Entwicklungsaufgaben sind altersbezogene Lebensanforderungen, die aus biologischen Prozessen, gesellschaftlichen Erwartungen und persönlichen Wertvorstellungen entstehen. Werden sie bewältigt, fördert das Zufriedenheit und Anerkennung, während Schwierigkeiten negative Folgen haben können, auch bei späteren Entwicklungsaufgaben. Welche Themen Jugendliche dabei beschäftigen und was individuell besonders herausfordernd ist, erfahren Sie per Klick auf die einzelnen Jugendlichen.

  • Akzeptieren der eigenen Person
  • Umgang mit körperlichen Veränderungen
  • Loslösung von den Eltern
  • Intensivierung von Beziehungen zu Gleichaltrigen
  • Aufnahme erster romantischer Beziehungen
  • Treffen von Entscheidungen im Zusammenhang mit Schule, Berufswahl
  • Treffen von Entscheidungen in Bezug auf die eigene Lebensgestaltung und Zukunft
  • Ausbildung eigener Wert- und Normvorstellungen
  • Entwicklung ihrer eigenen Identität[1]

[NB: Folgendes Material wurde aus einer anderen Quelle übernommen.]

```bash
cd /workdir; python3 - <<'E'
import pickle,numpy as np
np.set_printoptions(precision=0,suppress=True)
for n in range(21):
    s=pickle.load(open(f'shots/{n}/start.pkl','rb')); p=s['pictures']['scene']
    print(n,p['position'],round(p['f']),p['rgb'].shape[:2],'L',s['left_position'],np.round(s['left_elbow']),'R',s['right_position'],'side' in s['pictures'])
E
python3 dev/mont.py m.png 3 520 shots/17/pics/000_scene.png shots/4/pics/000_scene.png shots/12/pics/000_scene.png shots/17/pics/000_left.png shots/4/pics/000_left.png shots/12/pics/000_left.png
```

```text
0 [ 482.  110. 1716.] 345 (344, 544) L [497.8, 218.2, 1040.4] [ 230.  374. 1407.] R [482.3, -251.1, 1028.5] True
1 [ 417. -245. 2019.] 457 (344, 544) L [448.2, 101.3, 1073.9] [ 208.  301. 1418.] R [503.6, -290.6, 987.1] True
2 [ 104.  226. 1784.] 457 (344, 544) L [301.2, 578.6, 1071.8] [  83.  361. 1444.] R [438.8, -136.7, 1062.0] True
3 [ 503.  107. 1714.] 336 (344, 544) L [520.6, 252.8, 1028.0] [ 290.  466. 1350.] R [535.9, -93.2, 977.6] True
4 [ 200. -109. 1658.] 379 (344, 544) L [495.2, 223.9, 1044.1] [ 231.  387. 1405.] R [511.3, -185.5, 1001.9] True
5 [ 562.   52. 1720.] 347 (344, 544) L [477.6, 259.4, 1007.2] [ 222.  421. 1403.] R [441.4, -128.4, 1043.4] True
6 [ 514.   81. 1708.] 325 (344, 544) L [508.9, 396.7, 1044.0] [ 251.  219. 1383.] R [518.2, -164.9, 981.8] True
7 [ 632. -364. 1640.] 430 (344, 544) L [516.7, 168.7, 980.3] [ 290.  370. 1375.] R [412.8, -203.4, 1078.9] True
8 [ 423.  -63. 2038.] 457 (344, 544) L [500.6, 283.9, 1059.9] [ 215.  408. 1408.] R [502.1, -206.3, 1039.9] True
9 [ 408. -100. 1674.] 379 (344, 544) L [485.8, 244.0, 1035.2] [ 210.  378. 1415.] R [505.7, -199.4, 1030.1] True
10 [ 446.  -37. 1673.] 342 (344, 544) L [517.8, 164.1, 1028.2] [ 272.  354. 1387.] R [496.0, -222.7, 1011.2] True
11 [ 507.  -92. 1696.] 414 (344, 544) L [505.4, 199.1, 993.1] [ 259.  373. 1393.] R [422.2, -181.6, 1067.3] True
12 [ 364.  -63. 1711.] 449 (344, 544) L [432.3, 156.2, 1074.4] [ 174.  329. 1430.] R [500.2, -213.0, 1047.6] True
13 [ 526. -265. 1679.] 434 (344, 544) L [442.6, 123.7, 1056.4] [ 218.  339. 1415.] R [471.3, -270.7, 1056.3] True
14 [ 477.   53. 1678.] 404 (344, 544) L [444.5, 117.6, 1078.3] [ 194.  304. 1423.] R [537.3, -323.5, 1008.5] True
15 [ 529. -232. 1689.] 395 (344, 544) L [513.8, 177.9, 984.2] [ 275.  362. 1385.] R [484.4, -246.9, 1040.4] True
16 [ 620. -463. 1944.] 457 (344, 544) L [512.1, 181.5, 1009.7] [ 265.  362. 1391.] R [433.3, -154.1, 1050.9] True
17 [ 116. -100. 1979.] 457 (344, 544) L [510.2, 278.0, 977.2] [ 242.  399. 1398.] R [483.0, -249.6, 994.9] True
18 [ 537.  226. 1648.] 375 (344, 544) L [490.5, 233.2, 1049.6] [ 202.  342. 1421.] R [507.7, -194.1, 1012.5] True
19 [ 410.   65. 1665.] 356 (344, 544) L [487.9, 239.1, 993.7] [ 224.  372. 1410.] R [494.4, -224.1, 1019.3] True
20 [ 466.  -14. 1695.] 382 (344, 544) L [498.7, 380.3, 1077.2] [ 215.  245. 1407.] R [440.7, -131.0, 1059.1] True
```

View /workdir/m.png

Die Entwicklungsaufgaben heutiger Jugendlicher lassen sich in vier Cluster einteilen:

  1. Erwerb schulischer und beruflicher Qualifikation: Hierzu zählen die Entwicklung von intellektuellen und sozialen Kompetenzen. Jugendliche müssen lernen, gelerntes Wissen anzuwenden und eigenverantwortlich zu handeln. Die schulische Bildung und Ausbildung sollten von ihnen so gewählt und gestaltet werden, dass sie dem Ziel dienen, einen Beruf zu finden und finanziell unabhängig zu werden.
  2. Entwicklung der Geschlechtsidentität und Aufbau sozialer Bindungen: Jugendliche müssen sich mit den Veränderungen ihres Körpers auseinandersetzen und ihre geschlechtliche und sexuelle Identität aufbauen. Es geht darum, sich emotional von den Eltern zu lösen und Bindungen in Form von Freundschaften und ersten Partnerschaften mit Gleichaltrigen aufzubauen.
  3. Nutzung von Konsum-, Medien- und Freizeitangeboten: Jugendliche sollten lernen, Medienangebote verantwortungsvoll zu nutzen und ihre Freizeit so zu gestalten, dass sie der psychischen und physischen Regeneration dient.
  4. Aufbau eines eigenen Wertesystems und Partizipation: Zum Jugendalter gehört, eigene Werte und Normen zu entwickeln und sie als Orientierung für das eigene Handeln zu etablieren. Damit geht auch die Gestaltung der politischen Partizipation einher.

Die einzelnen Bereiche und Entwicklungsaufgaben sind dabei nicht isoliert zu betrachten, sondern beeinflussen sich gegenseitig. Gesellschaftlich bestehen innerhalb eines Kulturkreises recht klare Vorstellungen, wann welcher Entwicklungsschritt an der Zeit ist. So herrscht z. B. Einigkeit darüber, dass „ohne Eltern allein nachts zu Hause bleiben“ und „selbst entscheiden, welche Kleidung man kauft“, zeitlich deutlich vor dem Entwicklungsschritt „nicht mehr sagen, wo man hingeht und nach Hause kommen, wann man will“ liegt.[2]

Quellen:

[1] Eschenbeck, Heike; Knauf, Rhea-Katharina (2018): Entwicklungsaufgaben und ihre Bewältigung. In: Lohaus, Arnold (Hrsg.): Entwicklungspsychologie des Jugendalters. Springer-Verlag GmbH: Berlin. S. 23-50. S. 24f.

[2] Ebd., S. 26-31.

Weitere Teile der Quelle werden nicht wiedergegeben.